Autor: Dani Segarra, CX Ambassador y fundador de CXLAB

Todavía recuerdo a Michael Knight (David Hasselhoff) acercándose su reloj a la boca y pronunciando: «KITT, te necesito».

Claro que por aquel entonces no sabía que ese reloj era un smartwatch y que KITT era un coche autónomo con un sistema de inteligencia artificial. Todo «eso» que era ciencia ficción en 1982, cuarenta años después es una realidad.

Pero es tan nuevo todavía que en todos los ámbitos están intentando descifrar el puzzle de cómo aprovechar toda esta tecnología para llevar sus respectivas disciplinas al siguiente nivel.

Y lo mismo estamos haciendo en experiencia de cliente.

Nosotros, los que nos dedicamos a la experiencia de cliente, lo que queremos es usar la IA para conseguir, idealmente, dos objetivos: (1) mejorar la experiencia y (2) abaratar costes de la atención.

Pero, como te explicaré a continuación, lograr estos dos objetivos al mismo tiempo no es tan fácil.

¿Qué lugar debe ocupar la IA en la atención al cliente?

Si le pudiéramos preguntar a las empresas qué lugar le están dando la IA en la CX, la respuesta sería: «Poniendo la IA delante del cliente, claro».

Y es esto lo que me gustaría cuestionar, si realmente ponerla delante del cliente es la mejor opción que tenemos.

Ya comentaba que cuando hablamos del uso de tecnología podemos apuntar a dos objetivos: (1) la mejora de la experiencia y (2) el ahorro en costes.

El problema es que no van de la mano, al menos no a corto o medio plazo.

Esto se ve claramente con el uso de los chatbots, que están tan de moda en la atención al cliente.

La enorme mayoría de las empresas están poniendo a los chatbots delante del cliente. Esto, desde el punto de vista económico, tiene mucho sentido: los chatbots son baratos, no tienen sindicatos, no se ponen enfermos y además puede hablar con cientos de personas simultáneamente y manejar en pocos segundos toneladas de información.

Pero como decía, ahorro y mejora de la experiencia no van siempre de la mano.

Cuando ponemos los chatbots delante del cliente, además de sus virtudes, también se expone su principal defecto: la incapacidad para conectar con las personas, de mostrar empatía y de dejar una huella emocional positiva en el cliente.

Es decir, está bien que la capacidad de gestión que tiene, pero la interacción que genera es impersonal, fría y carente de afecto.

Cuando se pone la IA delante del cliente se está sustituyendo lo mejor de las personas por lo peor de la tecnología.
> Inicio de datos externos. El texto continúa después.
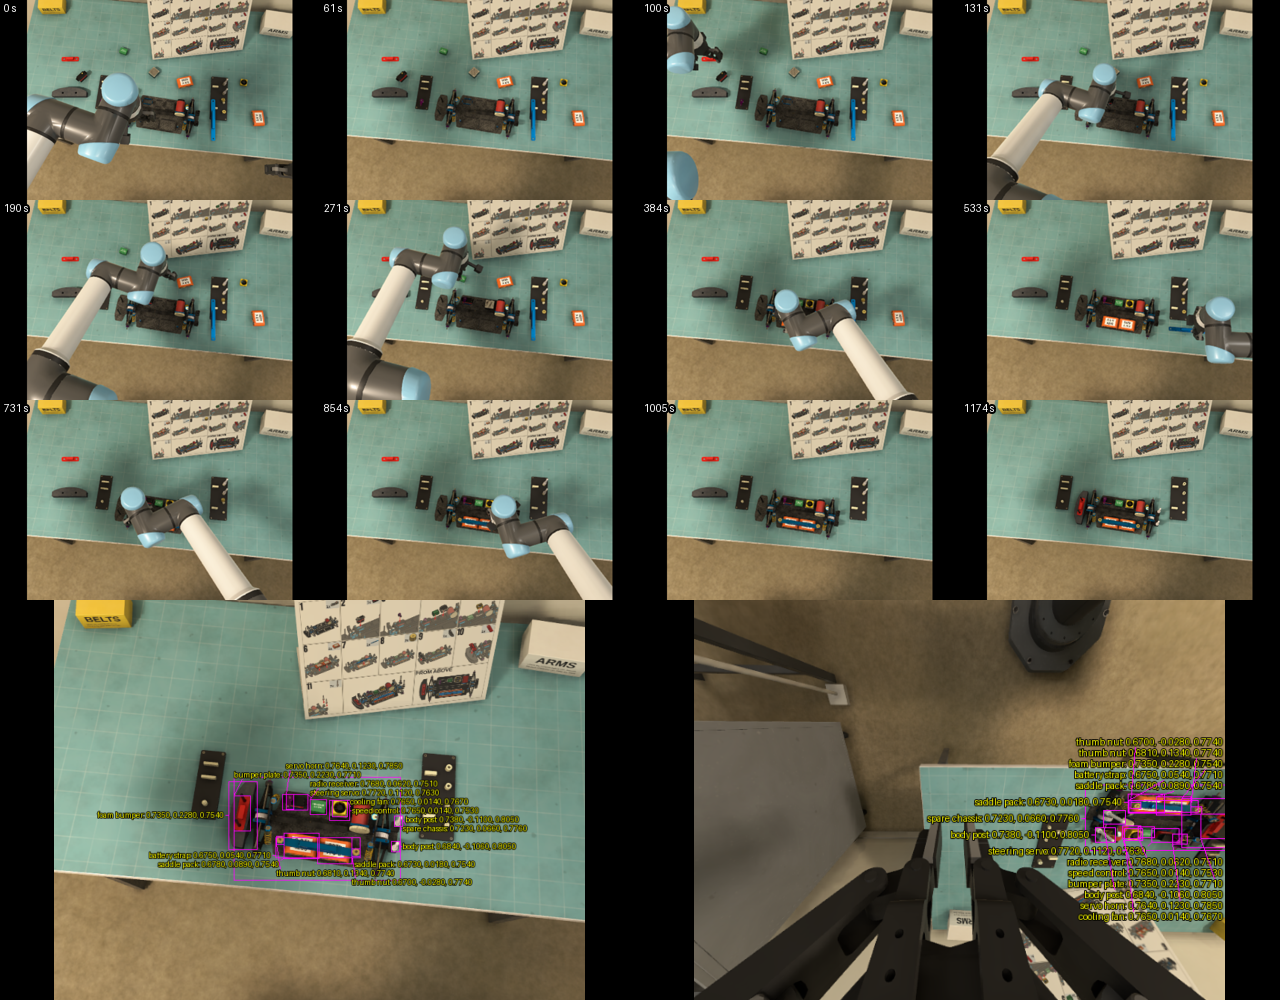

Se elimina la habilidad de las personas para crear conexiones genuinas, y se expone lo peor de la IA, que es precisamente, su nula capacidad para crear conexiones afectivas.

Por todo esto, mi punto de vista es que, para aprovechar realmente la IA, no hay que ponerla delante del cliente, sino detrás del empleado que atiende al cliente.

Te explico cómo hacerlo.

Un mayordomo muy eficaz

IBM ha desarrollado el IBM Project Debater, un sistema de IA que es capaz de debatir sobre un tema del que no tenía ni idea segundos antes. Para ello escanea en pocos segundos cientos de millones de artículos en la web y, finalmente, articula una argumentación coherente.

Ahora imagina esto por un momento: tener detrás de cada persona de la primera línea un asistente tan potente como el IMB Project Debater, capaz de filtrar la información más relevante sobre el cliente, hacer análisis predictivos sobre su posible estado de ánimo o de hacer ofertas especiales en función de su ciclo de vida del cliente.

Pero, eso sí, dejando la parte humana de interpretar y conectar a las personas.

Las dos lecciones de El Coche Fantástico

Si queremos aprovechar la IA, El Coche Fantástico nos aporta dos grandes lecciones.

La primera es que, por muy fabuloso que fuera el KITT, quien estaba al volante, dirigiendo el vehículo, era un ser humano, Michael Knight.

La segunda reflexión, es que por muy fantástico que fuera KITT con su sistema de IA, no dejaba de ser un vehículo. Algo que usaba Michael Knight para lograr un determinado objetivo. Es decir, la tecnología es un medio, no un fin.

La IA puede ayudar a las compañías a llevar la CX al siguiente nivel, pero si la ponemos en el lugar correcto: al servicio de la primera línea más que al servicio del cliente final. La IA puede hacer todo el trabajo sucio y dejar que las personas pongan el broche de oro: crear conexiones humanas.